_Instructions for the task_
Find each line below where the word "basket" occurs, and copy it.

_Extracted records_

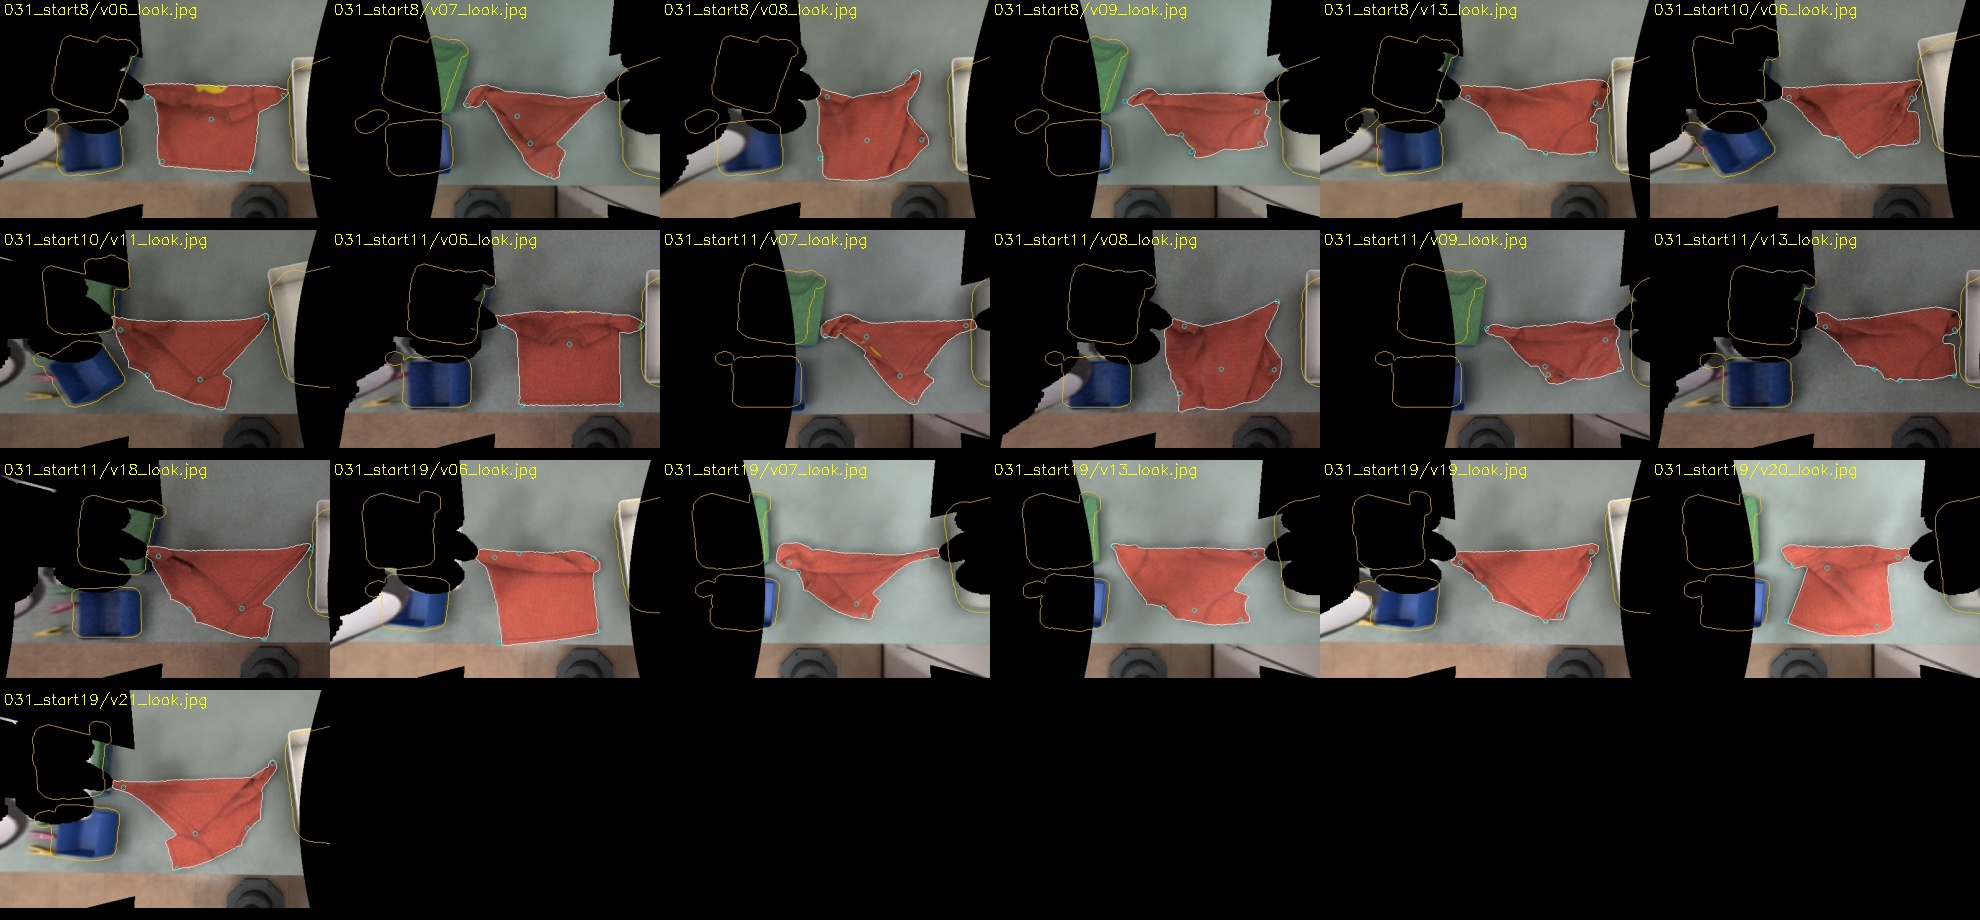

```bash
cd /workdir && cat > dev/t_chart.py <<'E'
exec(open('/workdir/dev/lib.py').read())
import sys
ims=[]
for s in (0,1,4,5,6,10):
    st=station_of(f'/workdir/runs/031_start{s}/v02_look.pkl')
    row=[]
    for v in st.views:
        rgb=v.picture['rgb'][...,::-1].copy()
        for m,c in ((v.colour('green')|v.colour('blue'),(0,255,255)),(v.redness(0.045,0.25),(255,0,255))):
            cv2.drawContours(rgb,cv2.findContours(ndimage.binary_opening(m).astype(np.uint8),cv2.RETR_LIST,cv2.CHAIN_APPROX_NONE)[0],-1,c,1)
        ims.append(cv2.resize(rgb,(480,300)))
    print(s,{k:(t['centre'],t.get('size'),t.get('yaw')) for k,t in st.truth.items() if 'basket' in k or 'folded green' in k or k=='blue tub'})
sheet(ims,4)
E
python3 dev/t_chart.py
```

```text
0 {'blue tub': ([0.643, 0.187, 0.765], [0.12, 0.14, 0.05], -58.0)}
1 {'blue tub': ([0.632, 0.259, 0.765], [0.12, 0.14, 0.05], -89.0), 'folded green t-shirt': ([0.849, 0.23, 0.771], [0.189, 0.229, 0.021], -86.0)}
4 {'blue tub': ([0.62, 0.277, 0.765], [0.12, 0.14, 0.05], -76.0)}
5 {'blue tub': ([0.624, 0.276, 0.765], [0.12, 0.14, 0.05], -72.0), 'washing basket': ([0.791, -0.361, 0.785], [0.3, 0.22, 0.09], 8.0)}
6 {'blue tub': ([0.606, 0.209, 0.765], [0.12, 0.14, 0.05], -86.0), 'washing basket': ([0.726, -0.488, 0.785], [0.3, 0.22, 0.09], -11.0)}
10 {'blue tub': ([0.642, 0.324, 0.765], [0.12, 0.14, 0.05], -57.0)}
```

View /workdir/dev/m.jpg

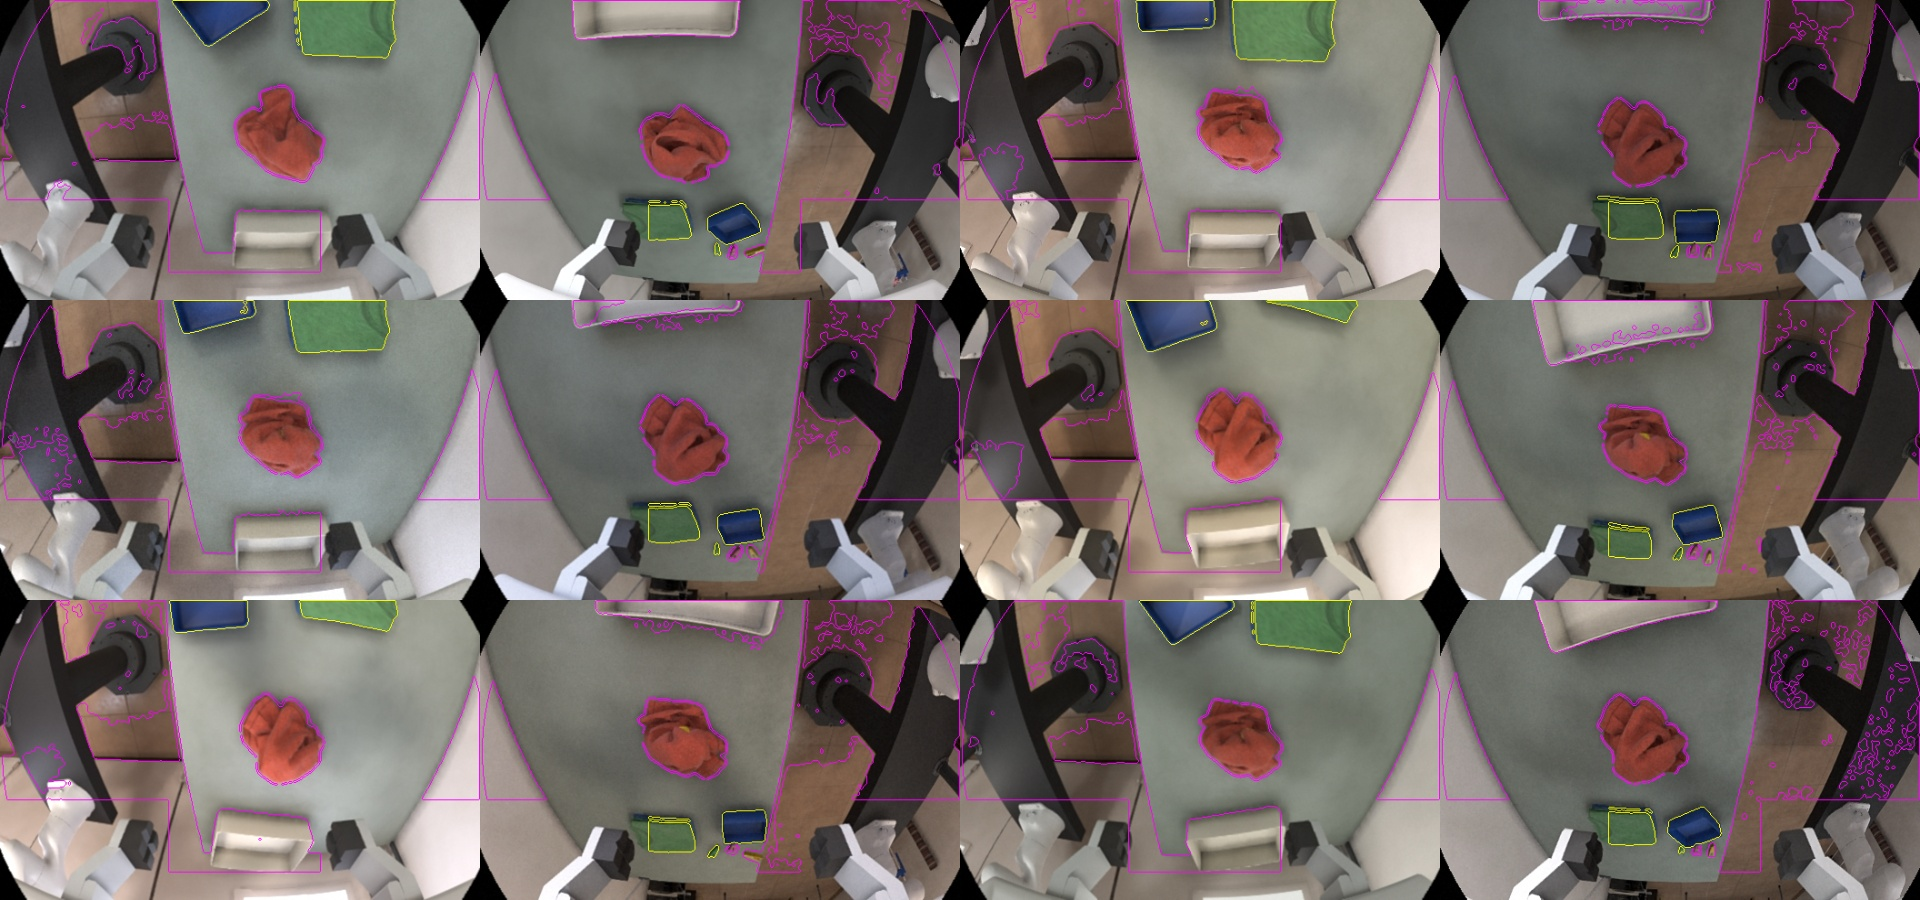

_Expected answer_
    print(s,{k:(t['centre'],t.get('size'),t.get('yaw')) for k,t in st.truth.items() if 'basket' in k or 'folded green' in k or k=='blue tub'})
5 {'blue tub': ([0.624, 0.276, 0.765], [0.12, 0.14, 0.05], -72.0), 'washing basket': ([0.791, -0.361, 0.785], [0.3, 0.22, 0.09], 8.0)}
6 {'blue tub': ([0.606, 0.209, 0.765], [0.12, 0.14, 0.05], -86.0), 'washing basket': ([0.726, -0.488, 0.785], [0.3, 0.22, 0.09], -11.0)}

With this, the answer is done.